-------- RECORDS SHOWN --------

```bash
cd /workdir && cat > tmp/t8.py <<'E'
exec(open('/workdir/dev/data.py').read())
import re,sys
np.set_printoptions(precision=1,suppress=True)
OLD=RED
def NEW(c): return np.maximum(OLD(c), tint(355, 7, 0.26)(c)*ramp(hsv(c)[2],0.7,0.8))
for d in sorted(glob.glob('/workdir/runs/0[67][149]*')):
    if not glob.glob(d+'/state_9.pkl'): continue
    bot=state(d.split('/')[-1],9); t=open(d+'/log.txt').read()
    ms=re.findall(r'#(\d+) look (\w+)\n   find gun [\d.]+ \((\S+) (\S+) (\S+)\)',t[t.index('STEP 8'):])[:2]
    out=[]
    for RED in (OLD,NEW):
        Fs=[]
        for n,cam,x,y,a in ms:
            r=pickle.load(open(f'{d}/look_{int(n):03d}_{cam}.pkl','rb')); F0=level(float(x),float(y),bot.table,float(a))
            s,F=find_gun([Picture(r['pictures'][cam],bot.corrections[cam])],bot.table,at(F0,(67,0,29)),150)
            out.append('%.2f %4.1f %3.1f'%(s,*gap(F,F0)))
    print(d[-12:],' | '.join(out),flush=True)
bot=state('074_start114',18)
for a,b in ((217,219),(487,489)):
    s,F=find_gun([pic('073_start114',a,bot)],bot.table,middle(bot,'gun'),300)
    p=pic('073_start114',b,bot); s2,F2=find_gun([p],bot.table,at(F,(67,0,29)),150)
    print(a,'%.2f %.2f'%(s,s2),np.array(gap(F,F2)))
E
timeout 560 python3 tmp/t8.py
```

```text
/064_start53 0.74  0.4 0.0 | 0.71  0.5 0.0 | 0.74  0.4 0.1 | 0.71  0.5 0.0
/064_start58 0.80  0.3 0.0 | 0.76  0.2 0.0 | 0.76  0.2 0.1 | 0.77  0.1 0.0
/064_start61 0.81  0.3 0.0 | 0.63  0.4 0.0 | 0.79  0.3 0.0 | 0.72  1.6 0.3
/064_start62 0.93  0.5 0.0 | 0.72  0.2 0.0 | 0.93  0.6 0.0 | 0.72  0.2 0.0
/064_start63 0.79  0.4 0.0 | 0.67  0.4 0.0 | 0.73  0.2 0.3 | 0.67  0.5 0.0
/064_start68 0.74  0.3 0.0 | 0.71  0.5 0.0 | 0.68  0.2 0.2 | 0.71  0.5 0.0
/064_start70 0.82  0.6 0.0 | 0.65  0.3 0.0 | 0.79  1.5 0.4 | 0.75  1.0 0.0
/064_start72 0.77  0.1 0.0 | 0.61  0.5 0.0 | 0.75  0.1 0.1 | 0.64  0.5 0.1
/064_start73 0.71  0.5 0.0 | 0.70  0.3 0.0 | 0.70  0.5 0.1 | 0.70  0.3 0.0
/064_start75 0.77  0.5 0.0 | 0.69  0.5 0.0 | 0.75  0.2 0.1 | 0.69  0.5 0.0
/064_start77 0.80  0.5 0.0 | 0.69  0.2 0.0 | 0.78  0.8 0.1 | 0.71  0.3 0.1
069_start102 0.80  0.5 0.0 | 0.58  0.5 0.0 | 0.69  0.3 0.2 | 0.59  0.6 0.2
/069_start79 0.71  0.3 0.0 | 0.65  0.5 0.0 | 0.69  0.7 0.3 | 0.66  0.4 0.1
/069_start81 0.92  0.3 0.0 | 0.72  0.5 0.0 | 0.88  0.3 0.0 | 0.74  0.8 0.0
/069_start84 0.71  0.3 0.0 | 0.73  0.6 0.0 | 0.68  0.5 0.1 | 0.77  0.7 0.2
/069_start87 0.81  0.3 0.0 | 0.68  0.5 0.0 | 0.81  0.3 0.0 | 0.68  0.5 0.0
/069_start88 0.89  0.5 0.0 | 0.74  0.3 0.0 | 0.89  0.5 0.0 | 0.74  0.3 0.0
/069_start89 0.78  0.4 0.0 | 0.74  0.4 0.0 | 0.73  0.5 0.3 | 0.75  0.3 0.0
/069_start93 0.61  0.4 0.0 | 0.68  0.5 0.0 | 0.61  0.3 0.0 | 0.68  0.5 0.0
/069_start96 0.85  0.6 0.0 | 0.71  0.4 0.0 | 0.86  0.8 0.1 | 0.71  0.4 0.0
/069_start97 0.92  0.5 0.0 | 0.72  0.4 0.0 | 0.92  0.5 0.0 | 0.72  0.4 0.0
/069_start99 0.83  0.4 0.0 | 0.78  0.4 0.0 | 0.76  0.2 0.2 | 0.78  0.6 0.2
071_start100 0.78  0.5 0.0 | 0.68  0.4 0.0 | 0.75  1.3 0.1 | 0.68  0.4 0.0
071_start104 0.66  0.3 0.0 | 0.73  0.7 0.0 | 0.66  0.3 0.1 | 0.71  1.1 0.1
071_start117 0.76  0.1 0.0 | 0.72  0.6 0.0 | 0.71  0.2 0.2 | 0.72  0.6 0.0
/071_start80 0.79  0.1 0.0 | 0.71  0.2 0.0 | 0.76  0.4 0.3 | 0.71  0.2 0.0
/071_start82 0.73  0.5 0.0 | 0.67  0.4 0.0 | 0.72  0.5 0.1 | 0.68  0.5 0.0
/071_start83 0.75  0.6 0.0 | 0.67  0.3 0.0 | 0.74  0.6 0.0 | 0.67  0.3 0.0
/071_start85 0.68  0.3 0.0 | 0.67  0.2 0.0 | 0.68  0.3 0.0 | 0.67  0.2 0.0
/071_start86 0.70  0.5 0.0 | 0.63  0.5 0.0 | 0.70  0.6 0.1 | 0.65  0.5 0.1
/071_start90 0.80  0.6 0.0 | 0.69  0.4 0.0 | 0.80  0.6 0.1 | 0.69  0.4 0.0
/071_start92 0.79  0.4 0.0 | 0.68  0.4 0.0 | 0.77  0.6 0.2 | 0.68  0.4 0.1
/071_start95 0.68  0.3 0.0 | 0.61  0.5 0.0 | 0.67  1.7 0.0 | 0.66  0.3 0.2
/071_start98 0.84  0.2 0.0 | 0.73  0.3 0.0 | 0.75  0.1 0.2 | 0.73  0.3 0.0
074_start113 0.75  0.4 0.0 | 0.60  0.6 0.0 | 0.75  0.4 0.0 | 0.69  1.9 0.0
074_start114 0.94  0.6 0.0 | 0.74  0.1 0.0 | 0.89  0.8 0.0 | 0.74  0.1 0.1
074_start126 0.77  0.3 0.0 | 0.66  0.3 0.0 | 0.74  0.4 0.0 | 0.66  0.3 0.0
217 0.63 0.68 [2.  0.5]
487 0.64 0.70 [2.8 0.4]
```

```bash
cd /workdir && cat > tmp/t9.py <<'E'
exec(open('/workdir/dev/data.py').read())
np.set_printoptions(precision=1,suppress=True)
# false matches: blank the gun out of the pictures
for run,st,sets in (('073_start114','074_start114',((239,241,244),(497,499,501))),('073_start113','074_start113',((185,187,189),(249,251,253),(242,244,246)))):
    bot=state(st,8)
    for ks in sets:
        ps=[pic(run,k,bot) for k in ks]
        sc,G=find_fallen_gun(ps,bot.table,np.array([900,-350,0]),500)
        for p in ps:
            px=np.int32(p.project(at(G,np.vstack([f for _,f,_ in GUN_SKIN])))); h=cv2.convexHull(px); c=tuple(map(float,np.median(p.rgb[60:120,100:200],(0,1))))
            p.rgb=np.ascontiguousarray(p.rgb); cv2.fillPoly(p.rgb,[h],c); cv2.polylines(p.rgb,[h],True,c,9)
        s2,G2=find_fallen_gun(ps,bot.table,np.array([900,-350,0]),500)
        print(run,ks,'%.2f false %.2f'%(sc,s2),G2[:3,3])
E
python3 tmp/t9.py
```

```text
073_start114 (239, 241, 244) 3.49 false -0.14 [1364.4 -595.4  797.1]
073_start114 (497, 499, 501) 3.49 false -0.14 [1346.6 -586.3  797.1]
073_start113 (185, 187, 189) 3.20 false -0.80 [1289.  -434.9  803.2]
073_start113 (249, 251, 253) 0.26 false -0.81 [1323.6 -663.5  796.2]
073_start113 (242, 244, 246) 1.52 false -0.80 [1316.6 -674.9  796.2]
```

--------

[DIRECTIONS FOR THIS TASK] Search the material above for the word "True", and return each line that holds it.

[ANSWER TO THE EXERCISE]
np.set_printoptions(precision=1,suppress=True)
    print(d[-12:],' | '.join(out),flush=True)
np.set_printoptions(precision=1,suppress=True)
            p.rgb=np.ascontiguousarray(p.rgb); cv2.fillPoly(p.rgb,[h],c); cv2.polylines(p.rgb,[h],True,c,9)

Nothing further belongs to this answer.